Я помню, какое возбуждение охватило всех присутствовавших в кабинете, и, боюсь, я его охладил.
– Это не убийца, – объявил я, – но его надо поймать, потому что он продолжит звонить и быть занозой в заднице, отвлекая нас, пока мы его не вычислим.
Несмотря на радость полицейских, я был уверен, что прав насчет этого придурка. У меня уже случалась сходная ситуация чуть раньше, когда мы с Бобом Ресслером в Англии преподавали свой курс в Британской полицейской академии Брамсхилл (их эквиваленте Куантико), в часе езды от Лондона. У них тогда как раз ловили Йоркширского потрошителя. Убийца, явно бравший пример с уайтчепелских преступлений поздней Викторианской эпохи, нападал на женщин, преимущественно проституток, с ножом. Пока что на его счету было восемь смертей. Еще трем женщинам удалось убежать, но описать его они не смогли. Возраст преступника оценивался от подросткового до шестидесяти лет; как Атланта, вся Англия была охвачена ужасом. Это была величайшая охота на преступника в истории Британии. Полиция в ходе того расследования провела почти четверть миллиона индивидуальных допросов по всей стране.
Полицейские департаменты и газеты получали анонимные письма с признаниями в убийствах. Затем на адрес главного инспектора Джорджа Олдфилда пришла аудиокассета с двухминутной записью, где преступник насмехался над полицейскими и обещал нанести новый удар. Как в Атланте, это тоже показалось большим прорывом. Пленку скопировали и крутили по всей стране – по телевизору и радио, бесплатным телефонным линиям, в динамиках на футбольных матчах, – чтобы проверить, не узнает ли кто голос.
Нам сказали, что в Брамсхилле находится Джон Домэйл. Он был знаменитым копом и ведущим следователем по делу Потрошителя. Он знал, что двое профайлеров из ФБР здесь и нам, пожалуй, неплохо бы встретиться. И вот мы с Бобом сидим после занятий в пабе академии, а какой-то парень входит, узнает другого за столиком и начинает с ним говорить. Мы считываем его невербальные сигналы и понимаем, что он насмехается над чудиками из США. Я говорю Ресслеру:
– Наверняка это он.
Естественно, ему на нас указывают, он с другими ребятами подходит к нам и представляется. Я говорю:
– Похоже, никаких материалов вы с собой не прихватили.

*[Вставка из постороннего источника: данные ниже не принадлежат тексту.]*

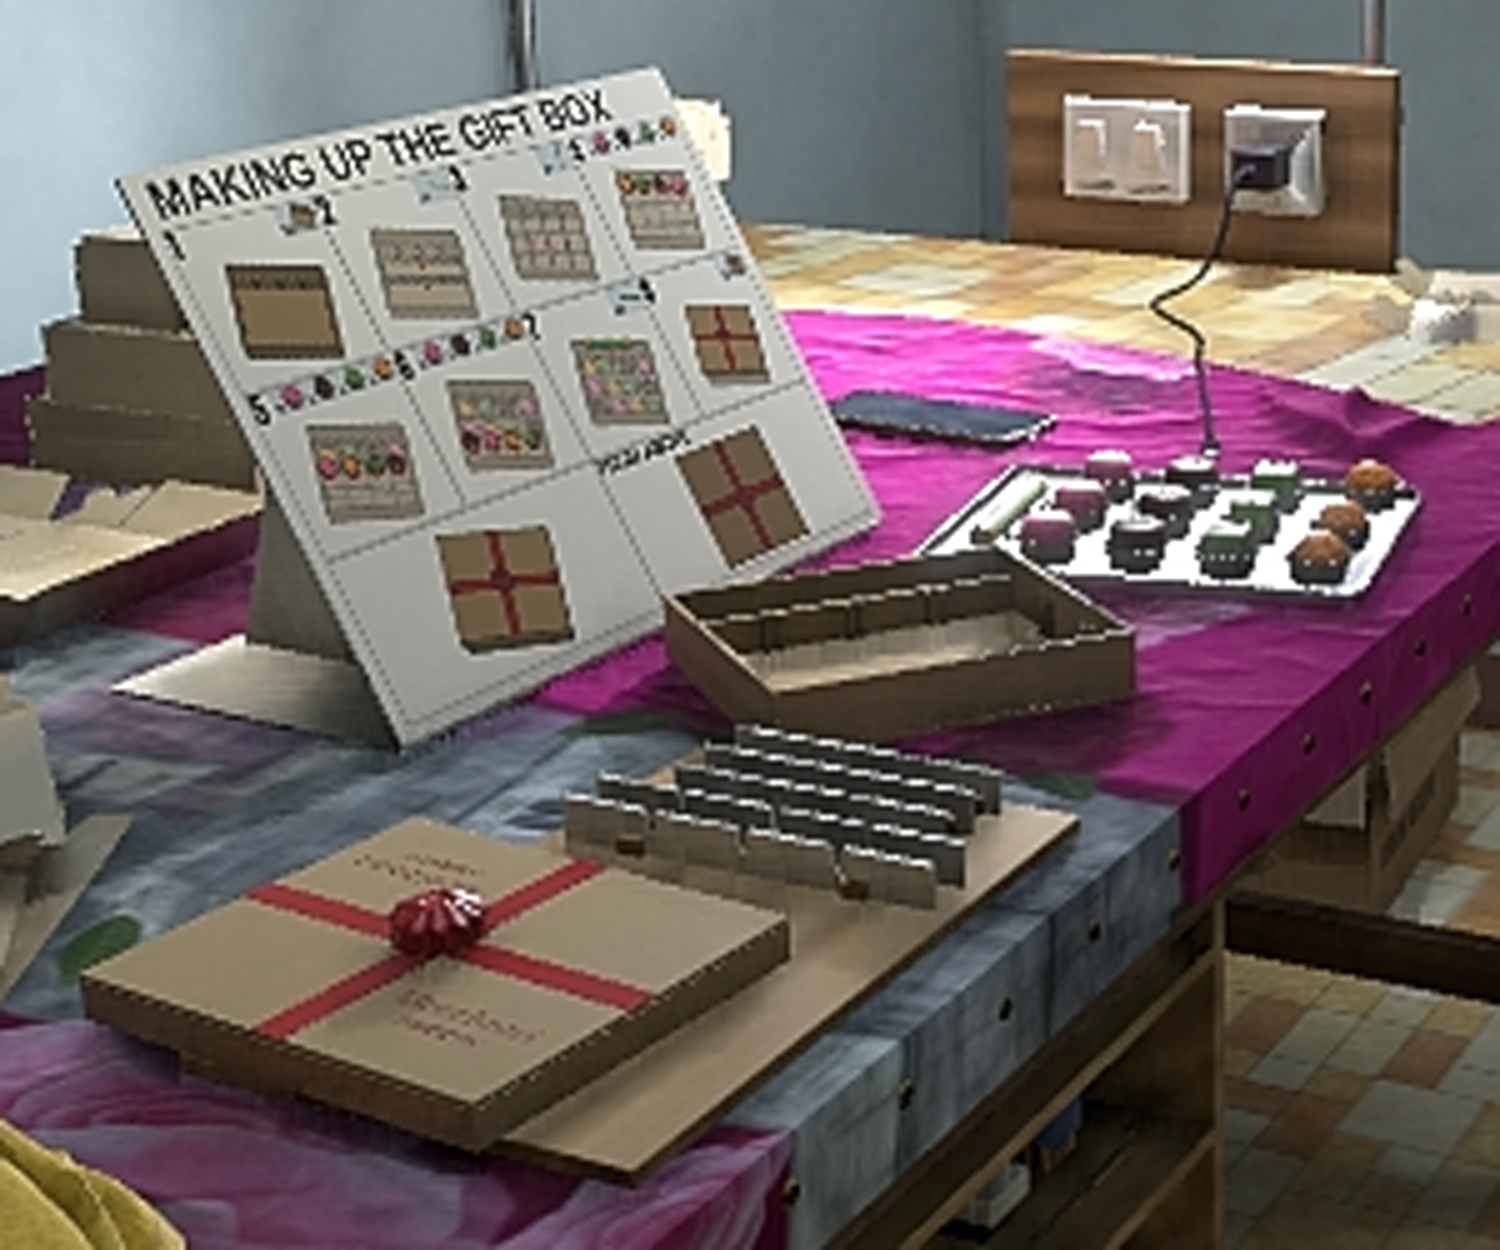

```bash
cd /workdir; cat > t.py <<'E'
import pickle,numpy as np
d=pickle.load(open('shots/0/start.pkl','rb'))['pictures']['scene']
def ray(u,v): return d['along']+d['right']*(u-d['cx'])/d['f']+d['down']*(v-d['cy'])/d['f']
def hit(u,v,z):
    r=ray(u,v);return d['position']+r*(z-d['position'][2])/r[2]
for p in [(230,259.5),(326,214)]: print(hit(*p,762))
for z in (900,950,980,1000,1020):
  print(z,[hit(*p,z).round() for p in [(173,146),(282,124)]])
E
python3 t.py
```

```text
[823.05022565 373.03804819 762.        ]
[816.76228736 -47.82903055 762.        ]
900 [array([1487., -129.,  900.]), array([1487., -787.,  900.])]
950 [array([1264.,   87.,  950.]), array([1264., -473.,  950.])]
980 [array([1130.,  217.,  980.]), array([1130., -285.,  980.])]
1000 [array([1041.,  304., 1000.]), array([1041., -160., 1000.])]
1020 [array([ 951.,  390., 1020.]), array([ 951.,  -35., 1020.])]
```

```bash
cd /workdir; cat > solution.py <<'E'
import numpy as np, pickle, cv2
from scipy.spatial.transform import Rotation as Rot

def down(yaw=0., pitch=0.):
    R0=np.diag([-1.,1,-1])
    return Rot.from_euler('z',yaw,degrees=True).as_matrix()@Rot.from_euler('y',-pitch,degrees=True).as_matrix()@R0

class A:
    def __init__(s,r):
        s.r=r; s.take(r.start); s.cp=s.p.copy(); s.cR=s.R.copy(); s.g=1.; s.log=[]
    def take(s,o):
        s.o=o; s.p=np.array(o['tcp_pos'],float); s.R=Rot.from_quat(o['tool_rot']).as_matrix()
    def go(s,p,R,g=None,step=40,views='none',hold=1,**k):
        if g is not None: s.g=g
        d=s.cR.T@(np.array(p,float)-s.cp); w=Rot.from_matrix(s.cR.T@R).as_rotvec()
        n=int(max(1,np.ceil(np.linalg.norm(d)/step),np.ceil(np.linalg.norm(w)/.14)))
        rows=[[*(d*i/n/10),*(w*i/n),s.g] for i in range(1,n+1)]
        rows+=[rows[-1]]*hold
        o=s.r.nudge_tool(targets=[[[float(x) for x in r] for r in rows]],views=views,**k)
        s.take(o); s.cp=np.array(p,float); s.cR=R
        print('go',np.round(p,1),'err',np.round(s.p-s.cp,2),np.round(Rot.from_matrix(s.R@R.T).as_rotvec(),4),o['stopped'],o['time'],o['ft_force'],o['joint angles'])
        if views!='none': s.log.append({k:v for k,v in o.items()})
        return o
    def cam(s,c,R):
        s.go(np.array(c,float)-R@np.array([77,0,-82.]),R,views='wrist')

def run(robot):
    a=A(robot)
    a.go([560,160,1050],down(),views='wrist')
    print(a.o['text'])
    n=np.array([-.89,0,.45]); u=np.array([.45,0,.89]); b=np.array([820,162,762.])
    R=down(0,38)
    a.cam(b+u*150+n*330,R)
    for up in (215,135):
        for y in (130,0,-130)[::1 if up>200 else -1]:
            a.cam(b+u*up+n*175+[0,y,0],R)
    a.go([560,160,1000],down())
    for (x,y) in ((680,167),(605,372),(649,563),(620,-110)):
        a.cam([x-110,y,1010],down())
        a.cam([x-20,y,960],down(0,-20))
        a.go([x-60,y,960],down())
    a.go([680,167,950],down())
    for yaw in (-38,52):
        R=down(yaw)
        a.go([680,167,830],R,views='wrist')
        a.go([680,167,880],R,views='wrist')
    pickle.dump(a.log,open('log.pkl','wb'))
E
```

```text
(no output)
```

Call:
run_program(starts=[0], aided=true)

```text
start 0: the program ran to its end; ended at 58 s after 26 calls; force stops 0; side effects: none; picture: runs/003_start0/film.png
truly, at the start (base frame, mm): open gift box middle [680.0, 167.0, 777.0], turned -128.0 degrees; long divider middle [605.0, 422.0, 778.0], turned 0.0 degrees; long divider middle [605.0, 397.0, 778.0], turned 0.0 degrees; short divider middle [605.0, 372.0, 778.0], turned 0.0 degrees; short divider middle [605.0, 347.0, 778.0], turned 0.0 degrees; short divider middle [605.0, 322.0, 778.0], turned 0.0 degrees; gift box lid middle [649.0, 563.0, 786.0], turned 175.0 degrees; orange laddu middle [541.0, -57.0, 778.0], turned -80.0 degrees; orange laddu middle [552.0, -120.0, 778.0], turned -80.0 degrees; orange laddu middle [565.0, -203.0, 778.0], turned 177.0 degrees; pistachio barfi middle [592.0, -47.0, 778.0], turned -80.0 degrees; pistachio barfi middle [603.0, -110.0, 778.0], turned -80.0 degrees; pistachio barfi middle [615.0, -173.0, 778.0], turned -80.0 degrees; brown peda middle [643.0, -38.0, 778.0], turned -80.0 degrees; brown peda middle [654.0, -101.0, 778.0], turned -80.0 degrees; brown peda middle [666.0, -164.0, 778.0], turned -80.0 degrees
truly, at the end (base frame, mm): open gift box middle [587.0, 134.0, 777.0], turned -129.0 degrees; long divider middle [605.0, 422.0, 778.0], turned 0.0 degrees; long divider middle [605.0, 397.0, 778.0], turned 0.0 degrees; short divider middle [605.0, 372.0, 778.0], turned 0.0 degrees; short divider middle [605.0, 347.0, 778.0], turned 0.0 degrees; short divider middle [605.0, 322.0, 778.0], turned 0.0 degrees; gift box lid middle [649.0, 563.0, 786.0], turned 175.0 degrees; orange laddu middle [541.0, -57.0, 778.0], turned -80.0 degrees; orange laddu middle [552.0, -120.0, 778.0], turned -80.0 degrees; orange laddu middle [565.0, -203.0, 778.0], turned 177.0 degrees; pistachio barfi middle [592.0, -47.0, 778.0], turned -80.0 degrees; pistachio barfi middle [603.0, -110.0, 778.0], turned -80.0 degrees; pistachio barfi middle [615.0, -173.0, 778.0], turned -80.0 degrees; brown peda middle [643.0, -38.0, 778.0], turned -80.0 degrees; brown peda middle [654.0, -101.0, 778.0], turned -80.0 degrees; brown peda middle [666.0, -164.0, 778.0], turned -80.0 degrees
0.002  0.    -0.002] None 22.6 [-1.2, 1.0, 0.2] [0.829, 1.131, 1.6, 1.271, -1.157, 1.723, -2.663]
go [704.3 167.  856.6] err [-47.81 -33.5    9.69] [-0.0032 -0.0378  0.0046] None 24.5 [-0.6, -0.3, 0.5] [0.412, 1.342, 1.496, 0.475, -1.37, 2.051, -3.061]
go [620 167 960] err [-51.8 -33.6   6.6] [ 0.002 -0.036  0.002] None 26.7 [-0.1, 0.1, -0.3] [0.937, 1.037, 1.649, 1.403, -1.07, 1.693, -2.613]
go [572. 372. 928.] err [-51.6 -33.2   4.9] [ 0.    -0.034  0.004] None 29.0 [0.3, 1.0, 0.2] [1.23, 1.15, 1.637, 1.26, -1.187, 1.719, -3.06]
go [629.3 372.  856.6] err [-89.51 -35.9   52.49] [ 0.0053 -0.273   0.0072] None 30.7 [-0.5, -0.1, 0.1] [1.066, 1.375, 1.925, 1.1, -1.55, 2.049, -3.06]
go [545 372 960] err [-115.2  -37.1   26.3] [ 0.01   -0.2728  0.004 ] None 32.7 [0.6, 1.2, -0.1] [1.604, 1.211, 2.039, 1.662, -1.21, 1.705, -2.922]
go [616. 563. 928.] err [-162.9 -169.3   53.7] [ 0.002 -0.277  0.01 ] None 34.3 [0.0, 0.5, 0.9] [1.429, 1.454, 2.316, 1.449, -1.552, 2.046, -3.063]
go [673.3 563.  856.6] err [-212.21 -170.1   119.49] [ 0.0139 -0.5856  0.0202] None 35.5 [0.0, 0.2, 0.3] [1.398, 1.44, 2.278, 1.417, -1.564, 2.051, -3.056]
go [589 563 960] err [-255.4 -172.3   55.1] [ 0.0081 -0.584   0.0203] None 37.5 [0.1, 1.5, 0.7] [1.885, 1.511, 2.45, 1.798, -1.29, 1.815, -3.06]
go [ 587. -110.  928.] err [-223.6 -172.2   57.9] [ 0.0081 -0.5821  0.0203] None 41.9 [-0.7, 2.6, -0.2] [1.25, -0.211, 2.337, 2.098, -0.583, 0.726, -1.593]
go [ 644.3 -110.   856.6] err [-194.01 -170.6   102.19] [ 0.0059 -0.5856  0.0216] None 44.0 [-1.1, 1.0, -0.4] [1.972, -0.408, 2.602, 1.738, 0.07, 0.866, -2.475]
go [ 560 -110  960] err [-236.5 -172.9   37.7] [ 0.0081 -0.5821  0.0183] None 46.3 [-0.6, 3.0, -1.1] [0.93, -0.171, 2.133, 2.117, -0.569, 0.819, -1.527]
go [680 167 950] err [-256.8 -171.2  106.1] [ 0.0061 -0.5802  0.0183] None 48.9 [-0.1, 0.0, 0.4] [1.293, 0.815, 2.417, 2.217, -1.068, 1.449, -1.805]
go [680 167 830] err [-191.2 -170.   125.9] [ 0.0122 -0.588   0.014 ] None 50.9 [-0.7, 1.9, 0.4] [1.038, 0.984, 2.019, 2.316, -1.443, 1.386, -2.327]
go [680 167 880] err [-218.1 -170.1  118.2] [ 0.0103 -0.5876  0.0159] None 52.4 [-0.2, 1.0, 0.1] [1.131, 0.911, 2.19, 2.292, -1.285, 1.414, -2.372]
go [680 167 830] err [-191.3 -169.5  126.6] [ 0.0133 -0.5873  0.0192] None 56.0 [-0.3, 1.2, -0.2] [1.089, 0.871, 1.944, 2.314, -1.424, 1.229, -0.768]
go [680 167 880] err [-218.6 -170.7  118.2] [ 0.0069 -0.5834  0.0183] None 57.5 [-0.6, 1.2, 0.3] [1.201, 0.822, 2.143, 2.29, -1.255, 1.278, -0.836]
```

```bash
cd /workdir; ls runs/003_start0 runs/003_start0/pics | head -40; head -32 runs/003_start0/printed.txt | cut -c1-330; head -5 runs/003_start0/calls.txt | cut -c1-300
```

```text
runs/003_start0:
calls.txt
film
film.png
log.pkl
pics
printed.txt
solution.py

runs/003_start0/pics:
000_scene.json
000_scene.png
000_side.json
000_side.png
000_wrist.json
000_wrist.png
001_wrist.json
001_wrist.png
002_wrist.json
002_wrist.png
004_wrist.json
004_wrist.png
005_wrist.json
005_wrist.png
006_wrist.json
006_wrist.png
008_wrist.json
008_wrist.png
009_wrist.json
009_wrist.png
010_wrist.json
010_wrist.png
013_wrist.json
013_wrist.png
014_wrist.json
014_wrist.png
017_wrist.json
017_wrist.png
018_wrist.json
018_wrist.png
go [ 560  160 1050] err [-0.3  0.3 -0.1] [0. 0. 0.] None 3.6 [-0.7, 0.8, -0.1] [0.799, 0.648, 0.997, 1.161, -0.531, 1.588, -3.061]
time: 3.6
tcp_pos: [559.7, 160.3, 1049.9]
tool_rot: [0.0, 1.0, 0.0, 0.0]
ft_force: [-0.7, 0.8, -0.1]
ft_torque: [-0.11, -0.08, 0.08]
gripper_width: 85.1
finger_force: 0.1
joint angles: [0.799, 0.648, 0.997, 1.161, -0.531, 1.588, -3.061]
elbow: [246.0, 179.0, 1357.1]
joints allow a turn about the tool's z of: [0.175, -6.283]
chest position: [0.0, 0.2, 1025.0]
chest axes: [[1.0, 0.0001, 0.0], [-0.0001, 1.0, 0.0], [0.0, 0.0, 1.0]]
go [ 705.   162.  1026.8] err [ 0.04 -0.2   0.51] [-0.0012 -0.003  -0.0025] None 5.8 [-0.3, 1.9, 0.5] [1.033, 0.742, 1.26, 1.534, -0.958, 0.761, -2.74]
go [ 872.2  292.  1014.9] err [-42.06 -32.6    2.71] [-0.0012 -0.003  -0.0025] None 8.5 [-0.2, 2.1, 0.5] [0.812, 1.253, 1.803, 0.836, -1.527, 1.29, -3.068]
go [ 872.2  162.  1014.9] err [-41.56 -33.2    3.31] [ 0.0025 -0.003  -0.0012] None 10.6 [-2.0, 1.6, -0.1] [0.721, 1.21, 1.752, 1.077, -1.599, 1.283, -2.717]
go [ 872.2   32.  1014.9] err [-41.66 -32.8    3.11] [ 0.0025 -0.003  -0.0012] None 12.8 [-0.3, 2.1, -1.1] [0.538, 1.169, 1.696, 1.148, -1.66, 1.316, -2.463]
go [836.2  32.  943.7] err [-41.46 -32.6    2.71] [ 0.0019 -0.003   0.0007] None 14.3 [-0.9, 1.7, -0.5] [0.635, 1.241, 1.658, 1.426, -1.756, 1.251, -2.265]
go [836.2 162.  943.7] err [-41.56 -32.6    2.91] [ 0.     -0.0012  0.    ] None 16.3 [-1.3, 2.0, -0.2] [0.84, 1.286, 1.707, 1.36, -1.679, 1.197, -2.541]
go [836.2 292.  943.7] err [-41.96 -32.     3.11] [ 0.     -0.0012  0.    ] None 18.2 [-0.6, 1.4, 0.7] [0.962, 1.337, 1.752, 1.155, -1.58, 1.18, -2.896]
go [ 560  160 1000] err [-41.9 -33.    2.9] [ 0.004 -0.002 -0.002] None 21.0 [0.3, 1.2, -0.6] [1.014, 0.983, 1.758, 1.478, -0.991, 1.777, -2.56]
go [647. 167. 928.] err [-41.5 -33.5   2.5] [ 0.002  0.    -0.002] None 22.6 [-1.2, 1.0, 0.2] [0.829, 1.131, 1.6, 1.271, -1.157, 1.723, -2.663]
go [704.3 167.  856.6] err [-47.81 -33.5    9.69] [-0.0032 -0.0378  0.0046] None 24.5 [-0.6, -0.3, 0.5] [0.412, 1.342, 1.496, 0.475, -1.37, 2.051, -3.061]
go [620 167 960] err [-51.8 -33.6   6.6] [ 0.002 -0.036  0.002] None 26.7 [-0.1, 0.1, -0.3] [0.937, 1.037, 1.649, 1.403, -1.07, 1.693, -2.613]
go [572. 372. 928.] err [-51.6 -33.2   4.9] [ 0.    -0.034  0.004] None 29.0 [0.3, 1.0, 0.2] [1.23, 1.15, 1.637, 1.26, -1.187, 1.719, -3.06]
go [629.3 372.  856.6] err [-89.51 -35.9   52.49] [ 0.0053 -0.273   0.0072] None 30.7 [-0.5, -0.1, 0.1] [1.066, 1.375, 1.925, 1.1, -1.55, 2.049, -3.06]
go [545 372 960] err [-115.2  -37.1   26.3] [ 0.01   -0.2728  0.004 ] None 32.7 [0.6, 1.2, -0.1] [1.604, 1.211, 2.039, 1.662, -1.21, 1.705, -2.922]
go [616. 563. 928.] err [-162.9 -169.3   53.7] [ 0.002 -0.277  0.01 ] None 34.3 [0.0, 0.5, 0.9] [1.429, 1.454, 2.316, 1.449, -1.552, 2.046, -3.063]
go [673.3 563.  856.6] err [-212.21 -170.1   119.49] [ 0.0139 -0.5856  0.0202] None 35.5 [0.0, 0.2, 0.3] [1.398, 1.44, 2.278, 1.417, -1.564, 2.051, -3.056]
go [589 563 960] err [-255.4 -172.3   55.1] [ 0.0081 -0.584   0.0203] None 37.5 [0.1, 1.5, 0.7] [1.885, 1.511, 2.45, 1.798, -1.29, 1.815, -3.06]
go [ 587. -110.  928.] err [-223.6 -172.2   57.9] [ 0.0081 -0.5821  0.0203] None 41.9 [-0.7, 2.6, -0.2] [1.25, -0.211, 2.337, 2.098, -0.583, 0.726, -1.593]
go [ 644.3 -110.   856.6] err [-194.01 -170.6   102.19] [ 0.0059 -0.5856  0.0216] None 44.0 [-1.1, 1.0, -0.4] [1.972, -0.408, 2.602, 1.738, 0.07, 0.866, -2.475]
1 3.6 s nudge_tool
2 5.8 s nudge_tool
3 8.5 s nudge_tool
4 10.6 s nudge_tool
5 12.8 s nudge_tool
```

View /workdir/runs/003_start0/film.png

Он начинает сочинять оправдания: мол, дело сложное, чтобы ввести нас в курс, понадобится куча времени, и все в этом духе.
– Очень хорошо, – отвечаю я. – У нас и своих дел по горло. Так что я лучше просто посижу тут с кружечкой пивка.
Такой расслабленный подход пробуждает в британцах интерес; один из них спрашивает, что нам требуется, чтобы составить профиль. Я говорю ему начать с простого описания преступлений. Он сообщает, что НС выбирает женщин в ситуациях, когда они уязвимы, а потом стремительно нападает на них с ножом или молотком. Уродует трупы после смерти. Речь у человека на пленке слишком четкая и грамотная для убийцы проституток. Поэтому я говорю:
– Основываясь на ваших словах и той пленке, что я прослушал в Штатах, это не Потрошитель. Вы теряете с ним время.
Я объяснил, что убийца, которого они ищут, не стал бы коммуницировать с полицией. Он, скорее всего, незаметный одиночка лет тридцати с патологической ненавистью к женщинам, не окончил школу, возможно, работает водителем грузовика, потому что разъезжает по стране. Он убивает проституток из ненависти к женщинам в целом.
Несмотря на кучу времени и ресурсов, потраченных ими на поимку человека на пленке, Домэйл отвечает:
– Знаете, я тоже об этом волновался. И решил изменить ход расследования.
Когда 2 января 1981 года – в разгар убийств в Атланте – был арестован тридцатипятилетний дальнобойщик по имени Питер Сатклифф, оказавшийся Потрошителем, он мало походил на человека, записавшего и приславшего кассету. В действительности ее прислал полицейский в отставке, желавший насолить инспектору Олдфилду.
Прослушав пленку из Джорджии, я переговорил с полицией Коньерса и Атланты и предложил сценарий, с помощью которого можно было отловить нашего обманщика. Как Потрошитель, он говорил насмешливо и свысока.